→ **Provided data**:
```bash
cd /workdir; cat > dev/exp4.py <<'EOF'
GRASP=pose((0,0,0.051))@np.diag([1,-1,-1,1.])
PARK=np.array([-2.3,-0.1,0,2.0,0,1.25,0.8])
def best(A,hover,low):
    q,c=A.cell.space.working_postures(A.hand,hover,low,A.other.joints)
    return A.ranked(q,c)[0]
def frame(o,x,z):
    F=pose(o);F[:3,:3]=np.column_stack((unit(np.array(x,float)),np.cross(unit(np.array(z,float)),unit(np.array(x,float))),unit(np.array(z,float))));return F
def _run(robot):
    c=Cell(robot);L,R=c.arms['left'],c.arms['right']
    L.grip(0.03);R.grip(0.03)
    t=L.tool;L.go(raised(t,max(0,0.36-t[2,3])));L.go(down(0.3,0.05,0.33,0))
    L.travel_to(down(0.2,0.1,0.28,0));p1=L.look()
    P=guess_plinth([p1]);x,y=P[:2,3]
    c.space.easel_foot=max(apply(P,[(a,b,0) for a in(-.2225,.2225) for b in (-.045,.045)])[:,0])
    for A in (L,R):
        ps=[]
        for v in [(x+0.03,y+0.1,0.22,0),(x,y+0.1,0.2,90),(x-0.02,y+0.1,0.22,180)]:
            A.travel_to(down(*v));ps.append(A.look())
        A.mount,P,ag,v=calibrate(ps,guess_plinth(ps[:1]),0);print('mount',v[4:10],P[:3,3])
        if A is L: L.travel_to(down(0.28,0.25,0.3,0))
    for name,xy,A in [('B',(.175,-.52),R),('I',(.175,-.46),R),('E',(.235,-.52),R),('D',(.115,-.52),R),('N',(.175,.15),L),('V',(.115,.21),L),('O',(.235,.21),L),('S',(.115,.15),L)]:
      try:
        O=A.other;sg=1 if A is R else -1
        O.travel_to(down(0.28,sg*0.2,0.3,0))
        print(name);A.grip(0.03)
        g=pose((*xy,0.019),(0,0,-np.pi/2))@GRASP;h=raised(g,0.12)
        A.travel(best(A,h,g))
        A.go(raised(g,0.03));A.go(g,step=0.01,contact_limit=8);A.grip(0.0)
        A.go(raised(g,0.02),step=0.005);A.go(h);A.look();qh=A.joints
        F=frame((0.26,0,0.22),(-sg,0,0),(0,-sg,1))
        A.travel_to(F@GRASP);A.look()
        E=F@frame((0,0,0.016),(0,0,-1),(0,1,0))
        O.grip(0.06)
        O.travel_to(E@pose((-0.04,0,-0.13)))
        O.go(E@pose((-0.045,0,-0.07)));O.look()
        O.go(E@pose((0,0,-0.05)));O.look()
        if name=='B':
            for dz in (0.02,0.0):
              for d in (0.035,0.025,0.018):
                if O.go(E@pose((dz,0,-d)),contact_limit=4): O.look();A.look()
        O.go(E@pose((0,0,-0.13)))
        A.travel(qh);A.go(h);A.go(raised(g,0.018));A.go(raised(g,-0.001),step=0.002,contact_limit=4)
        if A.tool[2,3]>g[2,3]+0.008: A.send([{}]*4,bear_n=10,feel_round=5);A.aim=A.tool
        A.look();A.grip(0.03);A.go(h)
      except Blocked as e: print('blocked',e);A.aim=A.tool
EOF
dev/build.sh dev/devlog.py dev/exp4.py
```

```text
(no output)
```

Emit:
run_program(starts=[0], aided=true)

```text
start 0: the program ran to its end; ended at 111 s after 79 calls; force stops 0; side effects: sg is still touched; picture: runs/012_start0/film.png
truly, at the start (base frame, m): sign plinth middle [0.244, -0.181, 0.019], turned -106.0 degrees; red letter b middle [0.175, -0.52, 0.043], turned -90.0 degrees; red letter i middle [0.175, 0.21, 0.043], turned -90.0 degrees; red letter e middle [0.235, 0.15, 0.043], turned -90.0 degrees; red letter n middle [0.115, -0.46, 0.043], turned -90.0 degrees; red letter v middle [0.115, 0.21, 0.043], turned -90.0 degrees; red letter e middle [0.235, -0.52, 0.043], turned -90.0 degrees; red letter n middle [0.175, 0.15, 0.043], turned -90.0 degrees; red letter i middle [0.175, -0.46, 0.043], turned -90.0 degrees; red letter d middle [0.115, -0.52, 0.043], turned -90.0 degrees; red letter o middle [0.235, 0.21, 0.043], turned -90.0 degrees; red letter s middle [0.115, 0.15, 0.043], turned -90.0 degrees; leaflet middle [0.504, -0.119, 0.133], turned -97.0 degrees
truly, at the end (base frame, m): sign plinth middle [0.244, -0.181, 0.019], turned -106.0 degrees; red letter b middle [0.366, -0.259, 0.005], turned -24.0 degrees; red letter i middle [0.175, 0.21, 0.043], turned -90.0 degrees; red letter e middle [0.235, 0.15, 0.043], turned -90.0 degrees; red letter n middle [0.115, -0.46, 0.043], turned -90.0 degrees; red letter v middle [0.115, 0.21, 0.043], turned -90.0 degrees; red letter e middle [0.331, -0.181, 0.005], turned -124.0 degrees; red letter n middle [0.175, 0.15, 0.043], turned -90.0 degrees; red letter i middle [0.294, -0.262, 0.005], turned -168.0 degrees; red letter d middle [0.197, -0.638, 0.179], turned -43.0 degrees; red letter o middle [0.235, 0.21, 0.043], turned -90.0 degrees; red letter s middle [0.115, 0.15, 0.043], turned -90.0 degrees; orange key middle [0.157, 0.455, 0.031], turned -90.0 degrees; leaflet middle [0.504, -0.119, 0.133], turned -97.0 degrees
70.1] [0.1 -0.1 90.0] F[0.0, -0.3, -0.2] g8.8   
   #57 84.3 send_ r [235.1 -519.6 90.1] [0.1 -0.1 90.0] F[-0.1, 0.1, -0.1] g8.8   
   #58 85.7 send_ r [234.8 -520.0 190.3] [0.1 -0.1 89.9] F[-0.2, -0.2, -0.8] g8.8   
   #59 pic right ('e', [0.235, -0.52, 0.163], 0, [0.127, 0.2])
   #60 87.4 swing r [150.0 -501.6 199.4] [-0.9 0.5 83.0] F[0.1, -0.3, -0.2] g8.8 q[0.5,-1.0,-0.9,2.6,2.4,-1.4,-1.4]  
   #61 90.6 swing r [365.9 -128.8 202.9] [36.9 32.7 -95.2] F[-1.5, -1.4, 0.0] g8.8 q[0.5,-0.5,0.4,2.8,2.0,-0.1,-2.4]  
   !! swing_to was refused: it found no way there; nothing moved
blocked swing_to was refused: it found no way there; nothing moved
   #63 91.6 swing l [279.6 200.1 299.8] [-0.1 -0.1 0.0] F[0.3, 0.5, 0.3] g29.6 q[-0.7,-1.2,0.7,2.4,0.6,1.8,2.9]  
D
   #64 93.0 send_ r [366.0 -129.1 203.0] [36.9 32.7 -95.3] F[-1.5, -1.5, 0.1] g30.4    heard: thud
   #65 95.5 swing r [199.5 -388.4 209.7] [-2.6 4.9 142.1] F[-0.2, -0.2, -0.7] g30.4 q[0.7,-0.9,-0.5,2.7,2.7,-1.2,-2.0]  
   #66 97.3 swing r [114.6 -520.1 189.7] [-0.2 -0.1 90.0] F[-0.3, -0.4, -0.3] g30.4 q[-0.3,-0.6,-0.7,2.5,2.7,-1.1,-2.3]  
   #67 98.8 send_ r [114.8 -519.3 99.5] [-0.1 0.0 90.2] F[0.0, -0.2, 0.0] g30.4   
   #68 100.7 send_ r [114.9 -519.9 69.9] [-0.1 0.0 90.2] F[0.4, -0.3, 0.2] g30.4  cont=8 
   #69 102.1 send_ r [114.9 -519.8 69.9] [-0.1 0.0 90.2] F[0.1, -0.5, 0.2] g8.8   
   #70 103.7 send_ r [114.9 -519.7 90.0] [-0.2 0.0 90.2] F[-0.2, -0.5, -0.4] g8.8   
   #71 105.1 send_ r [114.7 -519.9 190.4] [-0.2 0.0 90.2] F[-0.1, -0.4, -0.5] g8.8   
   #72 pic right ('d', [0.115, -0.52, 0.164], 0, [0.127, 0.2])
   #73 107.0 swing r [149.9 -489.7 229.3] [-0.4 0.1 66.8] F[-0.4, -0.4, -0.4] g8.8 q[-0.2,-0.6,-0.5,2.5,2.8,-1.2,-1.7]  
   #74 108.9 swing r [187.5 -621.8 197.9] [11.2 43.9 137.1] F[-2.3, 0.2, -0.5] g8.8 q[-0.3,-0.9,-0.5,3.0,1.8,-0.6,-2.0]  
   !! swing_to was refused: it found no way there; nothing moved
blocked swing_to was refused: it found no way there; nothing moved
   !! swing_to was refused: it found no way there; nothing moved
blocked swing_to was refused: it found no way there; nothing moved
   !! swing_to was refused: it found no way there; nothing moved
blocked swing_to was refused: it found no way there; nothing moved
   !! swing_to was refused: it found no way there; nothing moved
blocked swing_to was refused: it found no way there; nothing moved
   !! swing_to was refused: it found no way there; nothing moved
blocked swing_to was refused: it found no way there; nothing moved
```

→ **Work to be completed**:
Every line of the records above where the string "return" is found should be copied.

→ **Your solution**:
    return A.ranked(q,c)[0]
    F=pose(o);F[:3,:3]=np.column_stack((unit(np.array(x,float)),np.cross(unit(np.array(z,float)),unit(np.array(x,float))),unit(np.array(z,float))));return F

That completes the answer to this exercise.